Cycling HAPPENINGS October 2018
Article courtesy of Rim Tours Mountain Bike Adventures 1233 S. Hwy 191, 435-259-5223
Planning to spend a week or a day visiting Canyon Country? Here are a few simple rules about how to play in this mostly unspoiled natural paradise without ruining it for those who will come after you. (It’ll also make your own visit an even richer experience!)
Prepare In Advance
- Know the regulations and special concerns for the area you'll visit.
- Prepare for extreme weather, hazards, and emergencies.
- Schedule your trip to avoid times of high use.
- Visit in small groups when possible. Consider splitting larger groups into smaller groups.
- Repackage food to minimize waste.
- Use a map and compass.
If You Find Something Cool, Leave It Where It Is
- Preserve the past: examine, but do not touch cultural or historic structures and artifacts.
- Leave rocks, plants and other natural objects as you find them.
- Avoid introducing or transporting non-native species.
- Do not build structures, furniture, or dig trenches.
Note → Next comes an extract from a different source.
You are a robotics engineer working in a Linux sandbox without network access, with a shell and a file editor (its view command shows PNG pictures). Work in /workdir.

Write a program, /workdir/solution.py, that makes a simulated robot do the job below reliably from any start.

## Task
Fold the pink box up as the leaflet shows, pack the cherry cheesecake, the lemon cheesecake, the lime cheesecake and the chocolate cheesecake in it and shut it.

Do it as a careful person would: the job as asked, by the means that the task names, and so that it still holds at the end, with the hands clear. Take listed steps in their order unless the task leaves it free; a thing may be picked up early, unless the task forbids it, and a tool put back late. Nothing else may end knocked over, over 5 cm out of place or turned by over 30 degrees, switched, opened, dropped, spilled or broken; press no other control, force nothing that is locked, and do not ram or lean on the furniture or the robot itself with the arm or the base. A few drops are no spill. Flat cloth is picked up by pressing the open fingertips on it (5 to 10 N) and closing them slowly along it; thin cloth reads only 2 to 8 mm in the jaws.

Courtesy National Park Service
Let The Wildlife Be Wild (Leave Them Alone)
- Observe wildlife from a distance. Do not follow or approach them.
- Never feed animals. Feeding wildlife damages their health, alters natural behaviors, and exposes them to predators and other dangers.
- Protect wildlife and your food by storing rations and trash securely.
- Control pets at all times, or leave them at home.
- Avoid wildlife during sensitive times: mating, nesting, raising young, or winter.
Pay special attention to:
- Biological Crust (it’s everywhere, and it’s delicate! Educate yourself about how to recognize it, and don’t step on it.)
- Potholes (even if completely dry, there are often living creatures lying dormant in the dirt at the bottom, awaiting the next rainstorm. Please don’t disturb them.)
Courtesy Moab Trail Mix
Do Unto Others…
- Respect other visitors and protect the quality of their experience.
- Be courteous. Yield to other users on the trail.
- Special Note for E-bikes:
- All e-bikes are considered motorized vehicles. Many of the singletrack trails in Moab were built utilizing state funding sources which specify that the resulting trails be used specifically for non-motorized recreation. E-bikes may not be used on Moab area trails marked as non-motorized. E-bikes are welcome on the many motorized trails available.
- While riding an e-bike, yield to all non-motorized riders, hikers and equestrians you encounter.
- Always yield to equestrians by stepping to the downhill side of the trail when you encounter them.
- Let nature's sounds and silence prevail. Avoid loud voices and noises.
Deal With It (Don’t Leave It for Others to Deal With)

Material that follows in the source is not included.